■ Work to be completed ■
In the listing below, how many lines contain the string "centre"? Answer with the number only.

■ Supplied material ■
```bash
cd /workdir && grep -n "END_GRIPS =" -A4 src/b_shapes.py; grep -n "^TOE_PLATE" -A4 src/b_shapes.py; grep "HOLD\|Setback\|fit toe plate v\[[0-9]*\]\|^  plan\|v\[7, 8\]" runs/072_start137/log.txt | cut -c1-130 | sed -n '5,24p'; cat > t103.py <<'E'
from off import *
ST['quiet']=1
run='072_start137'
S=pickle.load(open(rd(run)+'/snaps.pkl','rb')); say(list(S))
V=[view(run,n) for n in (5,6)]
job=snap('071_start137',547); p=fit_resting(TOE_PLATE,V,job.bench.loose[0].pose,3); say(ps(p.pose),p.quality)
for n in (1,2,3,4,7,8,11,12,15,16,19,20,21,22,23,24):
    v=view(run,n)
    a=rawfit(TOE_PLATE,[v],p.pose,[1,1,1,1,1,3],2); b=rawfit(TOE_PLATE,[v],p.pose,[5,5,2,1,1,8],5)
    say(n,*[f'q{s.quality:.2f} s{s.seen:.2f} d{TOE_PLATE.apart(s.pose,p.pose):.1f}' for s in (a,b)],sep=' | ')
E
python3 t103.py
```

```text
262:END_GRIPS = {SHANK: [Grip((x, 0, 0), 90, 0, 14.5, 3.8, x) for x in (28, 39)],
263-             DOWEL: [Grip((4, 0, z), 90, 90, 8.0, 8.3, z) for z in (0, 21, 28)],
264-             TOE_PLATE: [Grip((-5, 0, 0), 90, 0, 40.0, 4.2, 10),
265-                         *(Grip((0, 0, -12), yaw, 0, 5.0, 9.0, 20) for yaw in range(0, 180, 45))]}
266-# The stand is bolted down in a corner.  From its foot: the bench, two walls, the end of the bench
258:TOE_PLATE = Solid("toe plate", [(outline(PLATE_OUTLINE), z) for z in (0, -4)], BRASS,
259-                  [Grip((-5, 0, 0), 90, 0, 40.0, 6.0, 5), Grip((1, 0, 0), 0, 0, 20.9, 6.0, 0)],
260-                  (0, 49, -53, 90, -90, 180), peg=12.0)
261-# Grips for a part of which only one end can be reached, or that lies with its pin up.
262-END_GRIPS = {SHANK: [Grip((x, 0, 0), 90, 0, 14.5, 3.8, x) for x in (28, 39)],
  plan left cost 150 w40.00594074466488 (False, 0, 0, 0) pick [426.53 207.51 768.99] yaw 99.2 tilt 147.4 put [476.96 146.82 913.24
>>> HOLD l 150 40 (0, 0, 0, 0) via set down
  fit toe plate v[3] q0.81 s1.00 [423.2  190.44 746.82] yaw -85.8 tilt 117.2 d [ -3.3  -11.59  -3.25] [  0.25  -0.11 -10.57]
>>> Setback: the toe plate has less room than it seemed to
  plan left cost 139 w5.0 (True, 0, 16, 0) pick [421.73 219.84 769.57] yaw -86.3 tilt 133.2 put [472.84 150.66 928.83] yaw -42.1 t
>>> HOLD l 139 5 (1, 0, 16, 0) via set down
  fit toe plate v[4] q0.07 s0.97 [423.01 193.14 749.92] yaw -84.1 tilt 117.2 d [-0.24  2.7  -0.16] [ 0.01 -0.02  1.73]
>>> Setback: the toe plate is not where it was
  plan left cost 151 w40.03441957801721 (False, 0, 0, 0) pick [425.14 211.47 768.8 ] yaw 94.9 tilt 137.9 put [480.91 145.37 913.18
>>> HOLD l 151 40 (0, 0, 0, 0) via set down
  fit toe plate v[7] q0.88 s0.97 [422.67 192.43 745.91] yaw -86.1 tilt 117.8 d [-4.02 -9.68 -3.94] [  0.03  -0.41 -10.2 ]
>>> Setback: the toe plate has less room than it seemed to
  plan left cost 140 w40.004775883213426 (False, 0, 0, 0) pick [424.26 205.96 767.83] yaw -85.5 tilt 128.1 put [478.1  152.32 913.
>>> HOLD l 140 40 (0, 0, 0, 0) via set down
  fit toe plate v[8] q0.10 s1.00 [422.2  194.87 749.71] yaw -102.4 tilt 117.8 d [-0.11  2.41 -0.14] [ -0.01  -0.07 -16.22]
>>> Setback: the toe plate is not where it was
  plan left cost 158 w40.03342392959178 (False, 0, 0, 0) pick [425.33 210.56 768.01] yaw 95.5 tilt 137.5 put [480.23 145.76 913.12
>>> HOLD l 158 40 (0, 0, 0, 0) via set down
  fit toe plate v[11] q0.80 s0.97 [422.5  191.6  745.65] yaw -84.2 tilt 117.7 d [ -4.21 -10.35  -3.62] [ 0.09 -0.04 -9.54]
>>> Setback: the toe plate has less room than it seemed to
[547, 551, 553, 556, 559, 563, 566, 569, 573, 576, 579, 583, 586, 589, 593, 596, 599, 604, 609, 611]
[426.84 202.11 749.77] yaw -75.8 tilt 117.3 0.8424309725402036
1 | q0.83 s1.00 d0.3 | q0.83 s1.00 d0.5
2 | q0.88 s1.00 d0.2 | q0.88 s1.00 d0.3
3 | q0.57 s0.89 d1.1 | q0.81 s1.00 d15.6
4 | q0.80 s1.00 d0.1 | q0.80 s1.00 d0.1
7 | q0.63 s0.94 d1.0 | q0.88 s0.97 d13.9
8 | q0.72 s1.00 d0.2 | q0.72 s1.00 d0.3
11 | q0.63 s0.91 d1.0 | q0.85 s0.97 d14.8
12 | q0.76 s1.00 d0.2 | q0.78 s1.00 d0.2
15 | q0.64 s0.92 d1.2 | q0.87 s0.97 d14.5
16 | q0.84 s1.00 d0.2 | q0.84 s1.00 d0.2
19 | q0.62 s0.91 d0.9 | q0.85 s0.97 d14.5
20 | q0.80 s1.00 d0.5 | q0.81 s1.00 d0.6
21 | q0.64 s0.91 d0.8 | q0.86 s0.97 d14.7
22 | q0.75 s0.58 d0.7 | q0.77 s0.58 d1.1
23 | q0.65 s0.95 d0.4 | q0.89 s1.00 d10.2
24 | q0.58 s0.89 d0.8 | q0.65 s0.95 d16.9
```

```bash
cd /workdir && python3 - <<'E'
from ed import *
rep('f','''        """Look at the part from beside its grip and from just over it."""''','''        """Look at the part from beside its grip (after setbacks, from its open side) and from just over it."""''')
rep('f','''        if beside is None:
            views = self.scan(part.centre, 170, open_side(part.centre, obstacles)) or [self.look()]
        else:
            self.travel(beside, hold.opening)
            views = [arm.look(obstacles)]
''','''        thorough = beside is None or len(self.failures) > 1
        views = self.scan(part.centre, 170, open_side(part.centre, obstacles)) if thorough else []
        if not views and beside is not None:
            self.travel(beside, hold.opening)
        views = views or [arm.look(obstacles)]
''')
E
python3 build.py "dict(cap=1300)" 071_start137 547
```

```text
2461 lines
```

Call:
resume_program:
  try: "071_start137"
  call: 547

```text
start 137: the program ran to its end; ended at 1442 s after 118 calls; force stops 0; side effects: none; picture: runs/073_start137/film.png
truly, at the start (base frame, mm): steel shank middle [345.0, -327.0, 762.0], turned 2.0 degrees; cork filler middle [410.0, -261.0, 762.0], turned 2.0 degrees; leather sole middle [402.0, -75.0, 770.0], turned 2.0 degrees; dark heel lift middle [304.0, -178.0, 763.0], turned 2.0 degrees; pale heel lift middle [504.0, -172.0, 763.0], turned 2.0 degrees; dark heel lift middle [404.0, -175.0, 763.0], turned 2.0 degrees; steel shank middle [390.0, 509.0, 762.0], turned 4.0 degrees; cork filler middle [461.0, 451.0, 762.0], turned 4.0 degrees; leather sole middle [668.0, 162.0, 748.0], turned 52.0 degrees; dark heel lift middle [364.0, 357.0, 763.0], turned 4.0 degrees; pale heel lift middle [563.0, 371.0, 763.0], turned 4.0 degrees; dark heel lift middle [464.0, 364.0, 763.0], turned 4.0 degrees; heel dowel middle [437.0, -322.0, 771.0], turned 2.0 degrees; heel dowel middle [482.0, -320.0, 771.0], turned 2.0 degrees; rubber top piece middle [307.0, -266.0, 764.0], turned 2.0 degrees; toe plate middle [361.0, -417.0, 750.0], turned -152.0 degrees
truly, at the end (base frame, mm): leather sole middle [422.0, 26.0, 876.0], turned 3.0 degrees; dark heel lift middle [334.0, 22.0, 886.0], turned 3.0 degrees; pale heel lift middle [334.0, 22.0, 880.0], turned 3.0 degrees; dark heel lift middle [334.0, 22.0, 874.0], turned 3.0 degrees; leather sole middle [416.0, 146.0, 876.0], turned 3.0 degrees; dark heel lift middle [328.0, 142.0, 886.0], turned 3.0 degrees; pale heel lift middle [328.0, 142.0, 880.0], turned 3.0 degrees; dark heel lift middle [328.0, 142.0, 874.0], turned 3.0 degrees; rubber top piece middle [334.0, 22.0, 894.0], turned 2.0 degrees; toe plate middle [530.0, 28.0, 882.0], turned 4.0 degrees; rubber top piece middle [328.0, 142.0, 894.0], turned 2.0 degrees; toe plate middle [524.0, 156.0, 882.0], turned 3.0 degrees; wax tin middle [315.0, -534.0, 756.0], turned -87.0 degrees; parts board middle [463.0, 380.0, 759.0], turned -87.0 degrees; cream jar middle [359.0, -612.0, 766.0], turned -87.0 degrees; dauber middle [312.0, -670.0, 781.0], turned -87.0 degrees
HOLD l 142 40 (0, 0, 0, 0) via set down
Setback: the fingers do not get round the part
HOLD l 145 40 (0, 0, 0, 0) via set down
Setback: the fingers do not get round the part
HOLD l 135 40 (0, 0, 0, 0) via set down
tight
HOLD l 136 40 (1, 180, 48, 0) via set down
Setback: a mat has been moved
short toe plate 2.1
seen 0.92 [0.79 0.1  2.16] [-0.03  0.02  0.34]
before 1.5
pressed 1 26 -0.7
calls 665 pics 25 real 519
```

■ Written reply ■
2